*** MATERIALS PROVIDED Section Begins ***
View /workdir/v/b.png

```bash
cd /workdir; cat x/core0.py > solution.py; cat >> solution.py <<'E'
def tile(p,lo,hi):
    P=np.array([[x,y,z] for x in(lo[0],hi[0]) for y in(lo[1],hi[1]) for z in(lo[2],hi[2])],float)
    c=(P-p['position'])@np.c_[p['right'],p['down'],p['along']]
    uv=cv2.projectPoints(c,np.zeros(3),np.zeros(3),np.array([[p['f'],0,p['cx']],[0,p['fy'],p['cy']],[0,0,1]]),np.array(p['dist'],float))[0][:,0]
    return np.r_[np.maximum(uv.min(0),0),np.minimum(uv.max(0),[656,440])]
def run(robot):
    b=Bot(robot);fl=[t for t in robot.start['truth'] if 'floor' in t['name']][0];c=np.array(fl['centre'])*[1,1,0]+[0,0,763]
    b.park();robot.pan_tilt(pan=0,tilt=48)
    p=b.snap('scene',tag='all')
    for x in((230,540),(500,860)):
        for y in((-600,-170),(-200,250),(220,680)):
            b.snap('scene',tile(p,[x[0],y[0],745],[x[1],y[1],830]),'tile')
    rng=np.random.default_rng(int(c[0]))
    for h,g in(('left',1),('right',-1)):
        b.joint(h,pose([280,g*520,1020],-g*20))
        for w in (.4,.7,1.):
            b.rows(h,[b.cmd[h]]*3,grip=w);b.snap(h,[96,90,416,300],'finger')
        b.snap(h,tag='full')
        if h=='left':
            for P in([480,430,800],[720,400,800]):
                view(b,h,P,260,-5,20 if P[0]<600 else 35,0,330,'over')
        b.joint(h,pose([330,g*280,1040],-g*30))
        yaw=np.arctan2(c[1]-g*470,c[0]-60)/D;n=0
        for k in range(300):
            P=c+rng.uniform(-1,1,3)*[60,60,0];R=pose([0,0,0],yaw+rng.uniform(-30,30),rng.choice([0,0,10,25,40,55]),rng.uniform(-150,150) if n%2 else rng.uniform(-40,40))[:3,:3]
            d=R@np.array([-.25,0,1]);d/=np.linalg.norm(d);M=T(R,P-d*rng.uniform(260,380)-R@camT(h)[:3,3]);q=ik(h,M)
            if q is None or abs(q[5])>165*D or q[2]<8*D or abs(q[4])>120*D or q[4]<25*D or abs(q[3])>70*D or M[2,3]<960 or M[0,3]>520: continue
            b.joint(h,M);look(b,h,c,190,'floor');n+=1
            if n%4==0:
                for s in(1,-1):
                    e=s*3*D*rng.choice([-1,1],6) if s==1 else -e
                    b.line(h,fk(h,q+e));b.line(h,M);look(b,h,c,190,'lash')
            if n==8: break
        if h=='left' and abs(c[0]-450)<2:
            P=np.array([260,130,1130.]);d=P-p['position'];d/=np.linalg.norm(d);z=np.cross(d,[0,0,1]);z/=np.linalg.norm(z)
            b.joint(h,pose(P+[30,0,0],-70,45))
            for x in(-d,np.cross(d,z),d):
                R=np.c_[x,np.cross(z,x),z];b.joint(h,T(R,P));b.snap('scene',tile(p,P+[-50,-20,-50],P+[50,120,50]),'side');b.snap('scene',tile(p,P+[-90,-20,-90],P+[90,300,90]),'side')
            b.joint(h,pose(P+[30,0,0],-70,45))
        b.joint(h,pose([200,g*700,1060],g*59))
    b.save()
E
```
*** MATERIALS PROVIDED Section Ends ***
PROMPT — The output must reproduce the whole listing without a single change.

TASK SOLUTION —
View /workdir/v/b.png

```bash
cd /workdir; cat x/core0.py > solution.py; cat >> solution.py <<'E'
def tile(p,lo,hi):
    P=np.array([[x,y,z] for x in(lo[0],hi[0]) for y in(lo[1],hi[1]) for z in(lo[2],hi[2])],float)
    c=(P-p['position'])@np.c_[p['right'],p['down'],p['along']]
    uv=cv2.projectPoints(c,np.zeros(3),np.zeros(3),np.array([[p['f'],0,p['cx']],[0,p['fy'],p['cy']],[0,0,1]]),np.array(p['dist'],float))[0][:,0]
    return np.r_[np.maximum(uv.min(0),0),np.minimum(uv.max(0),[656,440])]
def run(robot):
    b=Bot(robot);fl=[t for t in robot.start['truth'] if 'floor' in t['name']][0];c=np.array(fl['centre'])*[1,1,0]+[0,0,763]
    b.park();robot.pan_tilt(pan=0,tilt=48)
    p=b.snap('scene',tag='all')
    for x in((230,540),(500,860)):
        for y in((-600,-170),(-200,250),(220,680)):
            b.snap('scene',tile(p,[x[0],y[0],745],[x[1],y[1],830]),'tile')
    rng=np.random.default_rng(int(c[0]))
    for h,g in(('left',1),('right',-1)):
        b.joint(h,pose([280,g*520,1020],-g*20))
        for w in (.4,.7,1.):
            b.rows(h,[b.cmd[h]]*3,grip=w);b.snap(h,[96,90,416,300],'finger')
        b.snap(h,tag='full')
        if h=='left':
            for P in([480,430,800],[720,400,800]):
                view(b,h,P,260,-5,20 if P[0]<600 else 35,0,330,'over')
        b.joint(h,pose([330,g*280,1040],-g*30))
        yaw=np.arctan2(c[1]-g*470,c[0]-60)/D;n=0
        for k in range(300):
            P=c+rng.uniform(-1,1,3)*[60,60,0];R=pose([0,0,0],yaw+rng.uniform(-30,30),rng.choice([0,0,10,25,40,55]),rng.uniform(-150,150) if n%2 else rng.uniform(-40,40))[:3,:3]
            d=R@np.array([-.25,0,1]);d/=np.linalg.norm(d);M=T(R,P-d*rng.uniform(260,380)-R@camT(h)[:3,3]);q=ik(h,M)
            if q is None or abs(q[5])>165*D or q[2]<8*D or abs(q[4])>120*D or q[4]<25*D or abs(q[3])>70*D or M[2,3]<960 or M[0,3]>520: continue
            b.joint(h,M);look(b,h,c,190,'floor');n+=1
            if n%4==0:
                for s in(1,-1):
                    e=s*3*D*rng.choice([-1,1],6) if s==1 else -e
                    b.line(h,fk(h,q+e));b.line(h,M);look(b,h,c,190,'lash')
            if n==8: break
        if h=='left' and abs(c[0]-450)<2:
            P=np.array([260,130,1130.]);d=P-p['position'];d/=np.linalg.norm(d);z=np.cross(d,[0,0,1]);z/=np.linalg.norm(z)
            b.joint(h,pose(P+[30,0,0],-70,45))
            for x in(-d,np.cross(d,z),d):
                R=np.c_[x,np.cross(z,x),z];b.joint(h,T(R,P));b.snap('scene',tile(p,P+[-50,-20,-50],P+[50,120,50]),'side');b.snap('scene',tile(p,P+[-90,-20,-90],P+[90,300,90]),'side')
            b.joint(h,pose(P+[30,0,0],-70,45))
        b.joint(h,pose([200,g*700,1060],g*59))
    b.save()
E
```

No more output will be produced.